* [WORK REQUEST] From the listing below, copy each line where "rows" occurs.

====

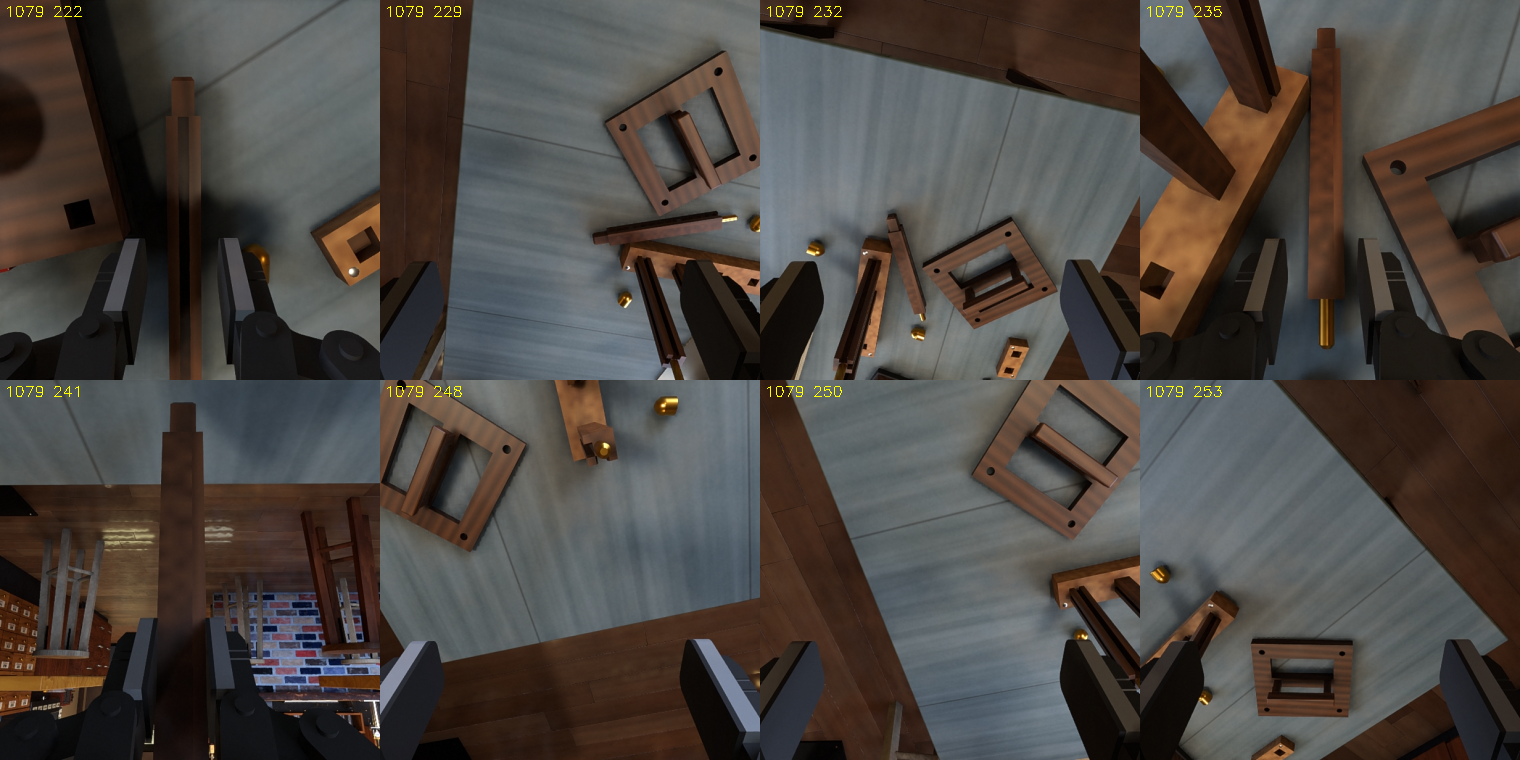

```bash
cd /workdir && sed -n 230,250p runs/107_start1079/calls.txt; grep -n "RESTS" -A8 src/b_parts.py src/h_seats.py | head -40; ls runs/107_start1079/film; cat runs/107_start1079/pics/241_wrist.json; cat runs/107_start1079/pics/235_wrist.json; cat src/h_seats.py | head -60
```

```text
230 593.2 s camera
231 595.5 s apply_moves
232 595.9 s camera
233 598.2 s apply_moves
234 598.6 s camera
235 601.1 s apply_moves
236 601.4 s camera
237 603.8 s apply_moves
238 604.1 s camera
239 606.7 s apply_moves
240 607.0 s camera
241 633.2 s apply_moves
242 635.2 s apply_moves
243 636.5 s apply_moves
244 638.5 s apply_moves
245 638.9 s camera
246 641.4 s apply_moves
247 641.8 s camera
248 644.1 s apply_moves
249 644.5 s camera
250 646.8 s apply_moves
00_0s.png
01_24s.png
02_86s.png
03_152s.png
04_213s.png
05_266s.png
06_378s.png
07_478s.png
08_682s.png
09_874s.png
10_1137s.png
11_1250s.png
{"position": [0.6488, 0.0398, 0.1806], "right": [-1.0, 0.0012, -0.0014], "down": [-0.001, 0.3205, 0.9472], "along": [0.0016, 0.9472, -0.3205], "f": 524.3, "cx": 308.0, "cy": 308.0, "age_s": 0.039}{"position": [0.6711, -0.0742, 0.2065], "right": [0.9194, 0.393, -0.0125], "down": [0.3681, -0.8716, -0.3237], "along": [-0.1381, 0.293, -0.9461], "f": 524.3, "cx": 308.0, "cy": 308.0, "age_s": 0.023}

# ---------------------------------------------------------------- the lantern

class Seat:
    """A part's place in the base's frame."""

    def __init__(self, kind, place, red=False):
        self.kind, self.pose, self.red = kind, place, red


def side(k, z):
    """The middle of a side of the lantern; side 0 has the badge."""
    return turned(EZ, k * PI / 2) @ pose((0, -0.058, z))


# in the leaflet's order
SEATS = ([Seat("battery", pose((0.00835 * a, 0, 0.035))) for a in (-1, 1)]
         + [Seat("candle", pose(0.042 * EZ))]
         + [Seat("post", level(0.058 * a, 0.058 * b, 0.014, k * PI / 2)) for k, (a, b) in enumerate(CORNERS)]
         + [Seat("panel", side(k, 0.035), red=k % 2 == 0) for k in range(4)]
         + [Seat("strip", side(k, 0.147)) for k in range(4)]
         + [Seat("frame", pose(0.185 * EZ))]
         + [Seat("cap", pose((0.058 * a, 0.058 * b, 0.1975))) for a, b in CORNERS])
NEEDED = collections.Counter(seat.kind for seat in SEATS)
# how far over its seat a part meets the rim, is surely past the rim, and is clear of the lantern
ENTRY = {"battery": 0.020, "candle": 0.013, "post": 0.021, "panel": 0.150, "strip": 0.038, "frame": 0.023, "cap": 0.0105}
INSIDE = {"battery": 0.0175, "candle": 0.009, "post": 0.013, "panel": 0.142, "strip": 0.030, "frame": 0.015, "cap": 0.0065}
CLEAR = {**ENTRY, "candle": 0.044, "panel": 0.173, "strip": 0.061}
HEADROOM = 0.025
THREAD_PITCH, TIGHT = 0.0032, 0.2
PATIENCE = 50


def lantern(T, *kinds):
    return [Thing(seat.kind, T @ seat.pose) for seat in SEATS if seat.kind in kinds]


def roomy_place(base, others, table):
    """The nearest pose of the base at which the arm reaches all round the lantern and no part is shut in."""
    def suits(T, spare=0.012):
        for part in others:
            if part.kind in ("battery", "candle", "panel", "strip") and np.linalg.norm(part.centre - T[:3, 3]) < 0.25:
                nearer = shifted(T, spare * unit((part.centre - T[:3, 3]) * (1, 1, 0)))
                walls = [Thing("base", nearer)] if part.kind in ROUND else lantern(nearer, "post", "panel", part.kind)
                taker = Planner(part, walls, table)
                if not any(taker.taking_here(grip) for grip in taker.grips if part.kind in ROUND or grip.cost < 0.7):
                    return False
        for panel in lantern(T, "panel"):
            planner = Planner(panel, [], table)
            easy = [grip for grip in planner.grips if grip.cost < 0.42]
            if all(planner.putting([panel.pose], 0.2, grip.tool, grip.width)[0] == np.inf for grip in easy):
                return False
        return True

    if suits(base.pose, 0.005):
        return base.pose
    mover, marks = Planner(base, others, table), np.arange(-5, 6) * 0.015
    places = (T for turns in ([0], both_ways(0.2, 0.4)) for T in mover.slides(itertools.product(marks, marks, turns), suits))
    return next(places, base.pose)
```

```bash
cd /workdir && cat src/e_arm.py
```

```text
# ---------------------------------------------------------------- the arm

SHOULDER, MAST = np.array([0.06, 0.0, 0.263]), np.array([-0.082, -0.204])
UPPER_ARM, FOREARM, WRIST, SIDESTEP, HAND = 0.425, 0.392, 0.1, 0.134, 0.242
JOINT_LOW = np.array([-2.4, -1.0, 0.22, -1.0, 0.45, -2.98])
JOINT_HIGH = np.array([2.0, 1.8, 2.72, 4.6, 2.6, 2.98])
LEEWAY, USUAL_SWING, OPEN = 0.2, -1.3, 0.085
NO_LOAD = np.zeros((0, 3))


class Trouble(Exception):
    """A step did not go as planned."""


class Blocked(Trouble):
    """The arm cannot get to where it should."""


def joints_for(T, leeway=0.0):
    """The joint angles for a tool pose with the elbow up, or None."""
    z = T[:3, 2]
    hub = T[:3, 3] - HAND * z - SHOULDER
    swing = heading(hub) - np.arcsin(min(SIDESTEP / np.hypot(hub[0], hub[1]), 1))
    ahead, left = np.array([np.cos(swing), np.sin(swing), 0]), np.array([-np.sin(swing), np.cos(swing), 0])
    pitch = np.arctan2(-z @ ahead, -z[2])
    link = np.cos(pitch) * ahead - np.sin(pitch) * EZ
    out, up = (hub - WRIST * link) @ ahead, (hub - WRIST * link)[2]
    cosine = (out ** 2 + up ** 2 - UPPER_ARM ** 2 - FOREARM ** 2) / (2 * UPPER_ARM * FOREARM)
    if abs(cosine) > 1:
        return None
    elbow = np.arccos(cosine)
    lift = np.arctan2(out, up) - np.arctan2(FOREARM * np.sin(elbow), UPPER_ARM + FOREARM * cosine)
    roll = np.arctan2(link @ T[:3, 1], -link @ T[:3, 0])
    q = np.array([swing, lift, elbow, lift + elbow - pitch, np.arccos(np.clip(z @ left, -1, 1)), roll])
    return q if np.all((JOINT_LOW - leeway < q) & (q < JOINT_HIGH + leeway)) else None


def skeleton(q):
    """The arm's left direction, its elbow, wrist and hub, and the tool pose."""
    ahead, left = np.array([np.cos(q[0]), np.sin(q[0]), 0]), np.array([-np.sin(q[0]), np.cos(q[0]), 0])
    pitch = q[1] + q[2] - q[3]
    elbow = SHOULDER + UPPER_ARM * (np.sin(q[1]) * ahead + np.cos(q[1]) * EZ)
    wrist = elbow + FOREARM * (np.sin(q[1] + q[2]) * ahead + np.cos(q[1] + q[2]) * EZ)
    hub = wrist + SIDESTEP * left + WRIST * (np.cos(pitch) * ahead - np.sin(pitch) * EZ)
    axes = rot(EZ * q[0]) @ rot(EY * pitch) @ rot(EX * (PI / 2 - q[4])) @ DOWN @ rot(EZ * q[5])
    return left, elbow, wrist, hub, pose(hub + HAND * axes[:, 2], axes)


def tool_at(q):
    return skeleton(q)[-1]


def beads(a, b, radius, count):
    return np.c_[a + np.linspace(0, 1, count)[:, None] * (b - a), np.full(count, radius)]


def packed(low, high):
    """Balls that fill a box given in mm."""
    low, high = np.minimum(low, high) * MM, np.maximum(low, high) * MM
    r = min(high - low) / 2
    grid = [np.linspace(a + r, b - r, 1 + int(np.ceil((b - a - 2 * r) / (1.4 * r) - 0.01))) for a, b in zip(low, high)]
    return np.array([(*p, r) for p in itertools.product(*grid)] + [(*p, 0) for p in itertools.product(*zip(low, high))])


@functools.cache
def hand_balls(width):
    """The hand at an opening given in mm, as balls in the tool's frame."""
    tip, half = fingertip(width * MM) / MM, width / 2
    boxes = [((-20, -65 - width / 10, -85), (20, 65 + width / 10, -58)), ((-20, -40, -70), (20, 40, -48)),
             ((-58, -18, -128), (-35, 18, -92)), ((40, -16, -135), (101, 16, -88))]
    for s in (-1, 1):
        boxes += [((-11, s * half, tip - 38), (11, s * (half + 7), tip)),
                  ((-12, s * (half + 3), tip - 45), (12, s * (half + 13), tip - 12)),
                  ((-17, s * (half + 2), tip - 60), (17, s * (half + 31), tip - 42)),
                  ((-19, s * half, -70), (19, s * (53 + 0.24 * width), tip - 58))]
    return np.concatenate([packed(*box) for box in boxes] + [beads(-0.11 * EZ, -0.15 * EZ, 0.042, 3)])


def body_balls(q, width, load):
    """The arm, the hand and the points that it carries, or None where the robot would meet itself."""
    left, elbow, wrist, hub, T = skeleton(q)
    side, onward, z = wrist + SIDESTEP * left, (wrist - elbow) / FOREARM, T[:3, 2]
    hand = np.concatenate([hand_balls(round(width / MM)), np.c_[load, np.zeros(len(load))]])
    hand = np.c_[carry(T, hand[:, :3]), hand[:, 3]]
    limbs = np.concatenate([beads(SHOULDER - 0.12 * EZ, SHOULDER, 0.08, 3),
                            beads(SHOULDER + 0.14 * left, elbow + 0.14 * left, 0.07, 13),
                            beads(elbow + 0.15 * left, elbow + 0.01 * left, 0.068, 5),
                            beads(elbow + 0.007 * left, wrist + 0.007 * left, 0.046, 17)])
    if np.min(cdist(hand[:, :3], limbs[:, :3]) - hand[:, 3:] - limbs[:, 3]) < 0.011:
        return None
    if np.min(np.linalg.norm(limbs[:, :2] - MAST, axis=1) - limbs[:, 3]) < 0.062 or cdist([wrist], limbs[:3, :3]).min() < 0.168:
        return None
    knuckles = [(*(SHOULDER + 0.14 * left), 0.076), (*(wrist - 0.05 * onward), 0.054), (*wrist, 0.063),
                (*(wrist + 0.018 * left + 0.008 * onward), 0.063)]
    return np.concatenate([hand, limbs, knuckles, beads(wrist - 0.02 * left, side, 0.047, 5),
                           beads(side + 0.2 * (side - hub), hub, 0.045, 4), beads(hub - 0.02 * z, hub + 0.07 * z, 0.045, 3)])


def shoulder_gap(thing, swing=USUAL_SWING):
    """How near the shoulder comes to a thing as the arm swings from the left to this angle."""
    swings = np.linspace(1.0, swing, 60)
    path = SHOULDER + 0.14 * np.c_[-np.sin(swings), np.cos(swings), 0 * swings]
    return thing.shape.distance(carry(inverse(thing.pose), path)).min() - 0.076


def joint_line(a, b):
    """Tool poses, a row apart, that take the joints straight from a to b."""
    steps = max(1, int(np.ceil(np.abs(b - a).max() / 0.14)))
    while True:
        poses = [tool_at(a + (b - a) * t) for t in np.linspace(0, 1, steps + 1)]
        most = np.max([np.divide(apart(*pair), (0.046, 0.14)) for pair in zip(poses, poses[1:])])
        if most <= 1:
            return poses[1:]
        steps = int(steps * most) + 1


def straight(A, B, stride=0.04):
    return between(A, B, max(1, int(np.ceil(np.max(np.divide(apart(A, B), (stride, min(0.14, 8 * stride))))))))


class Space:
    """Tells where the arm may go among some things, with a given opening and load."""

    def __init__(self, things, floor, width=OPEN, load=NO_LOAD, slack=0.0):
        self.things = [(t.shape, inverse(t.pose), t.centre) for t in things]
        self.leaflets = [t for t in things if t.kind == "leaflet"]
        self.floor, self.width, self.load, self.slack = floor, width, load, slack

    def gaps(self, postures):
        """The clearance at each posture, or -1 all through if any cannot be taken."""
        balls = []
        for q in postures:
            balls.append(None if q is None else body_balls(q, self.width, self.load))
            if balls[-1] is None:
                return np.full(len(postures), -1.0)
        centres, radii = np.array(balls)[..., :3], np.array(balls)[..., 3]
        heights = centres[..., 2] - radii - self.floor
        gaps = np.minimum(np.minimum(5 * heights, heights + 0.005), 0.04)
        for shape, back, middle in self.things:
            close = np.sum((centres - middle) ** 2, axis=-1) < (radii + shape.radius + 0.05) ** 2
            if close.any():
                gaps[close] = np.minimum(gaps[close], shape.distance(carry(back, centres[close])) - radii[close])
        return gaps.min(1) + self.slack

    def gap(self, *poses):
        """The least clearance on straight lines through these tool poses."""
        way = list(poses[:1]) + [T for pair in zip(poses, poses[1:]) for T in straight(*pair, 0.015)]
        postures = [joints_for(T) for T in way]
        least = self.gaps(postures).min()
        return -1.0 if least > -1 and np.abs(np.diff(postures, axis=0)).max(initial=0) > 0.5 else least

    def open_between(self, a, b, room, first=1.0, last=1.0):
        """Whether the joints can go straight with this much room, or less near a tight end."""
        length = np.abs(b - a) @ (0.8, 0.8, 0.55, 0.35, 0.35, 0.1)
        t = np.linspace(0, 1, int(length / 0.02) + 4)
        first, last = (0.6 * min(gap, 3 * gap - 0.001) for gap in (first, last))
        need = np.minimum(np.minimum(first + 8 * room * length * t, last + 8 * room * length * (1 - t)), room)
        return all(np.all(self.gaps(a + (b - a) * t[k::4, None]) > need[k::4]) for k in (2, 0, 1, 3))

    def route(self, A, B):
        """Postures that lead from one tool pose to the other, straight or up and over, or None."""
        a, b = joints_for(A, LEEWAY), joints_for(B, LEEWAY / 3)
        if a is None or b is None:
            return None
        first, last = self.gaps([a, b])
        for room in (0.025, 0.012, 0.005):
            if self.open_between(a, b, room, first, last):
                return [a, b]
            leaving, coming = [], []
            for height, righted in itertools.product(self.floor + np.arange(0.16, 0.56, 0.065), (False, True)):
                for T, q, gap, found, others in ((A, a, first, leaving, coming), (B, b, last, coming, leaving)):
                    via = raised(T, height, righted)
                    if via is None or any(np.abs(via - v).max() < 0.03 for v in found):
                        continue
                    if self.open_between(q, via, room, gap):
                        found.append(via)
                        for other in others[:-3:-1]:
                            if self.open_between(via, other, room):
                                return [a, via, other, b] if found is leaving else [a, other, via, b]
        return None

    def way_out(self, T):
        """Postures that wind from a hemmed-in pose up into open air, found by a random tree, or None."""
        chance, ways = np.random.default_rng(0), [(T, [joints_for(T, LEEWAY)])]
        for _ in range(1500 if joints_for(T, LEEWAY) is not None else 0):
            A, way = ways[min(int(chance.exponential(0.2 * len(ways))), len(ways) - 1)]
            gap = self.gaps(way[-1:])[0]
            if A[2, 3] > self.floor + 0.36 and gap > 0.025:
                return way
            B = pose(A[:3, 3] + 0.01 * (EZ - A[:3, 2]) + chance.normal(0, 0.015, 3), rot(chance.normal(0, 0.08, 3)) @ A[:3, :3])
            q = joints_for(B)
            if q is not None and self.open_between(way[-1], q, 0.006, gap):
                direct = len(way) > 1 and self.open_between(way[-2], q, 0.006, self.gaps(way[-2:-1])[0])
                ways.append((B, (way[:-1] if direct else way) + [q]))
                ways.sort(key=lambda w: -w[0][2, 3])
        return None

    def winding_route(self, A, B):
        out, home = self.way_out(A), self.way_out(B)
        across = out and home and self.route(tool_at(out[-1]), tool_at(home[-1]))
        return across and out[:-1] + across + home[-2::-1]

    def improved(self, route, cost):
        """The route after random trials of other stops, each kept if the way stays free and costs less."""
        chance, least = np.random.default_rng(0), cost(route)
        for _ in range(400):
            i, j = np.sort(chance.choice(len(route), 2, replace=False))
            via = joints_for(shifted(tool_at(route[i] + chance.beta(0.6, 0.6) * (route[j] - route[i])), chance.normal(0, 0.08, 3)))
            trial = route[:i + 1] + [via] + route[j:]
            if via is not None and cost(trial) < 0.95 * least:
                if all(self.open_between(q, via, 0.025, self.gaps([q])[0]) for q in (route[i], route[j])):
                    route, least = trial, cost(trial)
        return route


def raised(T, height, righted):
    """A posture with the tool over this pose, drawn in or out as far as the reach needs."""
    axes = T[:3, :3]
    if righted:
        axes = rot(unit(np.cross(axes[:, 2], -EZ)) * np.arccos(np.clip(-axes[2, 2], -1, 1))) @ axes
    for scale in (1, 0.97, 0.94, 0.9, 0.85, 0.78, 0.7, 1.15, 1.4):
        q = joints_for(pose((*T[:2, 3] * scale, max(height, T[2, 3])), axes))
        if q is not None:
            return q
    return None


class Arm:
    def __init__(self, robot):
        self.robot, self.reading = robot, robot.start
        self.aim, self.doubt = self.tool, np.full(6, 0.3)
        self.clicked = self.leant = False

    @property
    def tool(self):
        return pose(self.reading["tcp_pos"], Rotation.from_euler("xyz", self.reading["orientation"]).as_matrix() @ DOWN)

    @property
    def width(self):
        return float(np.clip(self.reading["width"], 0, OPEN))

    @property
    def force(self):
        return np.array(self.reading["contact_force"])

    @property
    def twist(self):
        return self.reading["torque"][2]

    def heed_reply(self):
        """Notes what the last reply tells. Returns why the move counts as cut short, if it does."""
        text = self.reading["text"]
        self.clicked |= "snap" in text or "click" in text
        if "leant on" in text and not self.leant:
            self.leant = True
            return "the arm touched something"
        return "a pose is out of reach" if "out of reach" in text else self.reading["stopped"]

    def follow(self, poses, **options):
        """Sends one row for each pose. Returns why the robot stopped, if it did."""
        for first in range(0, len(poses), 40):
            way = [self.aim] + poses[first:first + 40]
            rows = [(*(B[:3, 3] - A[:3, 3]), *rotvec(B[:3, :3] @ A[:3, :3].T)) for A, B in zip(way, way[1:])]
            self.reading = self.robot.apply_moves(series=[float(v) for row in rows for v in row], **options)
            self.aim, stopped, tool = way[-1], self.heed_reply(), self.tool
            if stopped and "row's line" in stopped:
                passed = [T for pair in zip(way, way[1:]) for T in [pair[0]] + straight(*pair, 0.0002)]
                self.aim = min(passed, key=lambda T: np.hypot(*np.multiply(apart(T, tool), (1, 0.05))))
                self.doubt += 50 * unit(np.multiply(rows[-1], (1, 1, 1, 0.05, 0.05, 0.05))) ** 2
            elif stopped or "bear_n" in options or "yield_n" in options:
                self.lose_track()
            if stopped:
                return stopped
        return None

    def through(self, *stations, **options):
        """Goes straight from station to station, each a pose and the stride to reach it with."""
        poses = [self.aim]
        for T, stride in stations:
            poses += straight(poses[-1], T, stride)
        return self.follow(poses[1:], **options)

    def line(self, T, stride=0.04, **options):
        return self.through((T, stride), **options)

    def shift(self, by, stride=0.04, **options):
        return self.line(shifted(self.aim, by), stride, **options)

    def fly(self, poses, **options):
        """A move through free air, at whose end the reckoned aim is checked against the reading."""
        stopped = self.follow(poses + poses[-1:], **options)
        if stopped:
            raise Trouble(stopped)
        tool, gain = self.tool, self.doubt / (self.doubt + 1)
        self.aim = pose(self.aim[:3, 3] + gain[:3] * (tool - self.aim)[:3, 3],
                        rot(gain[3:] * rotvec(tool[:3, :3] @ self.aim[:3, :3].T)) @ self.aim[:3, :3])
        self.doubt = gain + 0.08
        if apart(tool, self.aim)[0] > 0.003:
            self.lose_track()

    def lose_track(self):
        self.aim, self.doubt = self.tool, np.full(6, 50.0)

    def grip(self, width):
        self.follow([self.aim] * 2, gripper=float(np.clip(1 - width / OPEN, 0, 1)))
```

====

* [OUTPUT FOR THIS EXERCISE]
            rows = [(*(B[:3, 3] - A[:3, 3]), *rotvec(B[:3, :3] @ A[:3, :3].T)) for A, B in zip(way, way[1:])]
            self.reading = self.robot.apply_moves(series=[float(v) for row in rows for v in row], **options)
                self.doubt += 50 * unit(np.multiply(rows[-1], (1, 1, 1, 0.05, 0.05, 0.05))) ** 2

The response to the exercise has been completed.